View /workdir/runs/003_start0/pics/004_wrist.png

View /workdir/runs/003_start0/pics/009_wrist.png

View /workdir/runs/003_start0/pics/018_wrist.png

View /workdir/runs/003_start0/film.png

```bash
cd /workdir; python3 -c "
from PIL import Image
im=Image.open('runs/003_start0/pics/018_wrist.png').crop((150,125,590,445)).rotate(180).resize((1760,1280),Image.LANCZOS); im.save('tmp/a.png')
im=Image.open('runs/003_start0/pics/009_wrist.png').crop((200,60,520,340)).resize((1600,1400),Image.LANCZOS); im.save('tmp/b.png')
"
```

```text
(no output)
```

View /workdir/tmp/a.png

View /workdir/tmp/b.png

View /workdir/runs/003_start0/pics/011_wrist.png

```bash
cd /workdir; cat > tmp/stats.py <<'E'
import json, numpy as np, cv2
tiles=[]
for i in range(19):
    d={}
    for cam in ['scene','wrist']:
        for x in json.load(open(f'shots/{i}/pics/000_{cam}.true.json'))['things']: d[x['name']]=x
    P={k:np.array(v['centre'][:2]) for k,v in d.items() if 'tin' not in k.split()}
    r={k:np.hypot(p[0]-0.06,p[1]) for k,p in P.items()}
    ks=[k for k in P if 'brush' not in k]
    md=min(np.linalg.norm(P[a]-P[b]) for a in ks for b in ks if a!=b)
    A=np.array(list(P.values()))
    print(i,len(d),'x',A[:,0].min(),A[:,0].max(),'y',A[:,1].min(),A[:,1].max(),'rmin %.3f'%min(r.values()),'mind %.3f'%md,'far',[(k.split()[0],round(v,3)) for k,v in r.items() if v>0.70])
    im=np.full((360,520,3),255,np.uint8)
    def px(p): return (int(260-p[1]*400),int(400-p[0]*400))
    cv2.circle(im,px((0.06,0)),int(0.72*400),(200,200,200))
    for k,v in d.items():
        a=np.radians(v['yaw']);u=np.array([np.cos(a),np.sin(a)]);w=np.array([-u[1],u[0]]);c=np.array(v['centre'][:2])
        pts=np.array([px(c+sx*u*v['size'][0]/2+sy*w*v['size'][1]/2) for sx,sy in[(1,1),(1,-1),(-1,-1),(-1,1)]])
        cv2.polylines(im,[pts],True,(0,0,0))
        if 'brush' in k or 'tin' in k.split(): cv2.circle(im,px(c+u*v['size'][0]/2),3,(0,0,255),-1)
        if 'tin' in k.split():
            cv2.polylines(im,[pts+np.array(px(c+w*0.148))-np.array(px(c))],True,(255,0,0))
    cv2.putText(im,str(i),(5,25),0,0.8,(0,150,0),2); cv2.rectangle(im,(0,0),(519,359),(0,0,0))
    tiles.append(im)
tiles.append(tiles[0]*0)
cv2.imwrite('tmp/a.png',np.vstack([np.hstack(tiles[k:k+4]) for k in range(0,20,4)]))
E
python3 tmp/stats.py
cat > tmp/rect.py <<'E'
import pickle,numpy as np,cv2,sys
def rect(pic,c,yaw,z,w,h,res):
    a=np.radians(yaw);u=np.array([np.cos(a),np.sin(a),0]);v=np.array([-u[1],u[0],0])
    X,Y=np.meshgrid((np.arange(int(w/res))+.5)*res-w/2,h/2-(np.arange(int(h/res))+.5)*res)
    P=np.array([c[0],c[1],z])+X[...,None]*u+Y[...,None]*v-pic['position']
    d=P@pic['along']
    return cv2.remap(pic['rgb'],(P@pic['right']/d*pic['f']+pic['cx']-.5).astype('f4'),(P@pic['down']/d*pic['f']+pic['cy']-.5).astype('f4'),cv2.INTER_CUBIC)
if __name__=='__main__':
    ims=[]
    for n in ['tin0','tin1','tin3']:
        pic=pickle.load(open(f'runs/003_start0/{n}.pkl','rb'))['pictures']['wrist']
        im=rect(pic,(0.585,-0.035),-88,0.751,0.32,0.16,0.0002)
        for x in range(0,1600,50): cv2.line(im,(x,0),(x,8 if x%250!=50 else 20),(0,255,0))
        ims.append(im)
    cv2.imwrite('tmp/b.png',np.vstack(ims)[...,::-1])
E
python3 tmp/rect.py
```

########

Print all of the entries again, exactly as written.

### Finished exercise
View /workdir/runs/003_start0/pics/004_wrist.png

View /workdir/runs/003_start0/pics/009_wrist.png

View /workdir/runs/003_start0/pics/018_wrist.png

View /workdir/runs/003_start0/film.png

```bash
cd /workdir; python3 -c "
from PIL import Image
im=Image.open('runs/003_start0/pics/018_wrist.png').crop((150,125,590,445)).rotate(180).resize((1760,1280),Image.LANCZOS); im.save('tmp/a.png')
im=Image.open('runs/003_start0/pics/009_wrist.png').crop((200,60,520,340)).resize((1600,1400),Image.LANCZOS); im.save('tmp/b.png')
"
```

```text
(no output)
```

View /workdir/tmp/a.png

View /workdir/tmp/b.png

View /workdir/runs/003_start0/pics/011_wrist.png

```bash
cd /workdir; cat > tmp/stats.py <<'E'
import json, numpy as np, cv2
tiles=[]
for i in range(19):
    d={}
    for cam in ['scene','wrist']:
        for x in json.load(open(f'shots/{i}/pics/000_{cam}.true.json'))['things']: d[x['name']]=x
    P={k:np.array(v['centre'][:2]) for k,v in d.items() if 'tin' not in k.split()}
    r={k:np.hypot(p[0]-0.06,p[1]) for k,p in P.items()}
    ks=[k for k in P if 'brush' not in k]
    md=min(np.linalg.norm(P[a]-P[b]) for a in ks for b in ks if a!=b)
    A=np.array(list(P.values()))
    print(i,len(d),'x',A[:,0].min(),A[:,0].max(),'y',A[:,1].min(),A[:,1].max(),'rmin %.3f'%min(r.values()),'mind %.3f'%md,'far',[(k.split()[0],round(v,3)) for k,v in r.items() if v>0.70])
    im=np.full((360,520,3),255,np.uint8)
    def px(p): return (int(260-p[1]*400),int(400-p[0]*400))
    cv2.circle(im,px((0.06,0)),int(0.72*400),(200,200,200))
    for k,v in d.items():
        a=np.radians(v['yaw']);u=np.array([np.cos(a),np.sin(a)]);w=np.array([-u[1],u[0]]);c=np.array(v['centre'][:2])
        pts=np.array([px(c+sx*u*v['size'][0]/2+sy*w*v['size'][1]/2) for sx,sy in[(1,1),(1,-1),(-1,-1),(-1,1)]])
        cv2.polylines(im,[pts],True,(0,0,0))
        if 'brush' in k or 'tin' in k.split(): cv2.circle(im,px(c+u*v['size'][0]/2),3,(0,0,255),-1)
        if 'tin' in k.split():
            cv2.polylines(im,[pts+np.array(px(c+w*0.148))-np.array(px(c))],True,(255,0,0))
    cv2.putText(im,str(i),(5,25),0,0.8,(0,150,0),2); cv2.rectangle(im,(0,0),(519,359),(0,0,0))
    tiles.append(im)
tiles.append(tiles[0]*0)
cv2.imwrite('tmp/a.png',np.vstack([np.hstack(tiles[k:k+4]) for k in range(0,20,4)]))
E
python3 tmp/stats.py
cat > tmp/rect.py <<'E'
import pickle,numpy as np,cv2,sys
def rect(pic,c,yaw,z,w,h,res):
    a=np.radians(yaw);u=np.array([np.cos(a),np.sin(a),0]);v=np.array([-u[1],u[0],0])
    X,Y=np.meshgrid((np.arange(int(w/res))+.5)*res-w/2,h/2-(np.arange(int(h/res))+.5)*res)
    P=np.array([c[0],c[1],z])+X[...,None]*u+Y[...,None]*v-pic['position']
    d=P@pic['along']
    return cv2.remap(pic['rgb'],(P@pic['right']/d*pic['f']+pic['cx']-.5).astype('f4'),(P@pic['down']/d*pic['f']+pic['cy']-.5).astype('f4'),cv2.INTER_CUBIC)
if __name__=='__main__':
    ims=[]
    for n in ['tin0','tin1','tin3']:
        pic=pickle.load(open(f'runs/003_start0/{n}.pkl','rb'))['pictures']['wrist']
        im=rect(pic,(0.585,-0.035),-88,0.751,0.32,0.16,0.0002)
        for x in range(0,1600,50): cv2.line(im,(x,0),(x,8 if x%250!=50 else 20),(0,255,0))
        ims.append(im)
    cv2.imwrite('tmp/b.png',np.vstack(ims)[...,::-1])
E
python3 tmp/rect.py
```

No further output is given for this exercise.